Replied By: cfinley55 on Jan 4, 2015, 11:49PM
We took our best friend relationship back to what it was in 1973! But, we're far more mature, there's no jealousy or possessiveness, and we both enjoy taking it easy.

They call this "friends with benefits" - something I never imagined myself doing. I would never try this if we were any younger than we are though. We are both Grandparents now, and have no reason to think of ever getting married again (both of us have been married more than once). We have everything in common, can talk about anything, and we don't need to be with each other constantly. Sex? Of course!

Yes, it would upset me if he met someone else, but that's always a possibility.
 
Replied By: groomer1208 on Dec 21, 2014, 11:21PM
I have already posted to the relationship page because of the fact that my bf of 2 1/2 yrs broke up with me and then 6 days later hes sleeping with another girl. Well its been over a month and now the two girls that i thought were my best friends (weve known each other since high school) were hanging out with my ex and the girl he cheated on me with. They told me that i lied to them about how much i had contacted him which is not true. For some reason they think its ok for my ex to leave and go sleep with someone else. After everything i have done for them i cannot believe they would do this. People just keep telling me to get over it but thats so not that easy. Please help!
 
Replied By: garbygal on Oct 22, 2014, 3:45PM - In reply to garbygal
I should mention too that part of the issue is that I want to be a friend too.  I love doing nice things for people, surprising people, and making people happy sometimes to a fault.  I miss doing that when I have no friends.
 
Replied By: garbygal on Oct 22, 2014, 3:43PM
I've dealt with social anxiety for years- my mom indicated that my doctor was worried about me in preschool.  Unfortunately my mom was overly concerned with the stigma of mental illness at the time, and sought me no assistance.  I've only ever had two close friends and after awhile both of them abandoned me.  One was because I was so depressed and I almost can't blame her other than that a true friend would have stuck by my side and attempted to get me help.  The second friend was a toxic friendship but I took it for years because it was all that I had.

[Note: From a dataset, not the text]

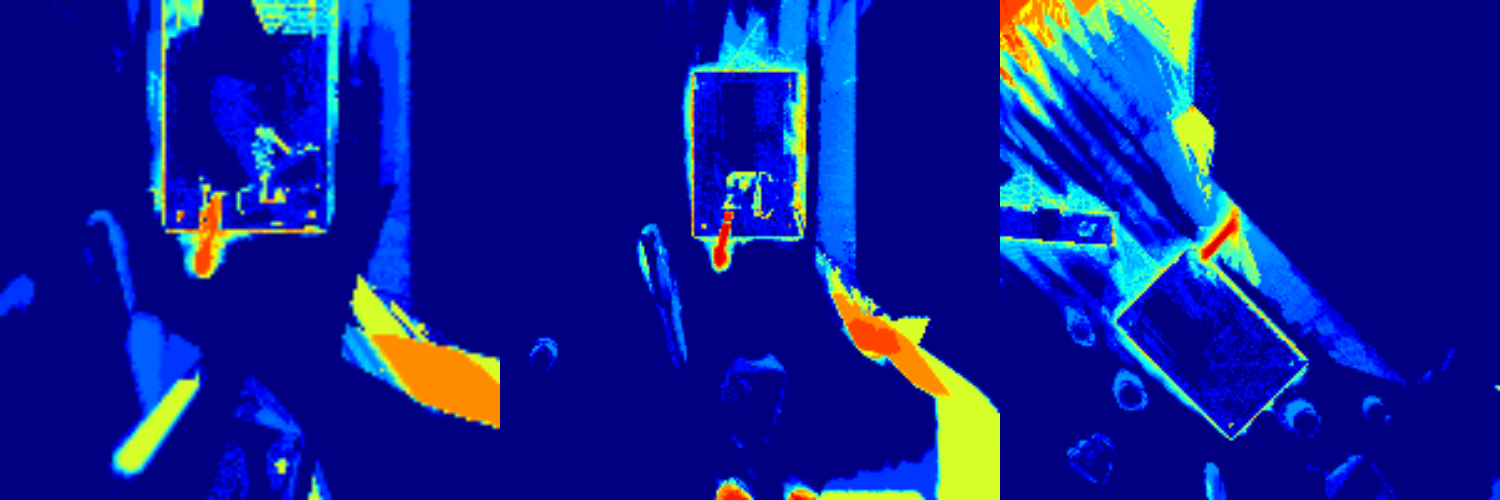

Fast forward to now.  I'm 28-years-old and in therapy to overcome all my mental health issues.  It's going well except for one issue.  I could really use support, someone to talk to, but I still don't have any friends.  My therapist is recommending taking guitar lessons because music is a huge part of my life, but I can't afford to do that at the moment.  So right now I'm left not having a clue how to relate to people or how to find people with my same interests that I can talk to them about.  It's very frustrating to me because one of the things I want most from life is a BFF and it's the one thing I've never had.

I'm still struggling with the anxiety, but it's better.  I am more open to talking to people to try to make friends.  But I just don't know where to find them since everywhere I would meet them seems to cost money I can't afford.  Plus in the back of my head I worry because every "close" friend I've had has abandoned me.

Sometimes the worst part is that I project wanting friendships with some of the musicians I find inspiring because I have no one else.  I wish that they would talk to me, some times unhealthily.  I know deep in my heart it would never happen, but sometimes it overwhelms me because I feel so alone.  I know if I could just find some friends to talk to the celebrity obsessions would calm down but in the meanwhile I feel like crap because I'm somewhat obsessing over being friends with someone I will never meet and that would probably have very, very little in common with me.

I feel like a mess, I feel lost and I desperately need some friends to hang out with, but it's the one thing that I just can't seem to find.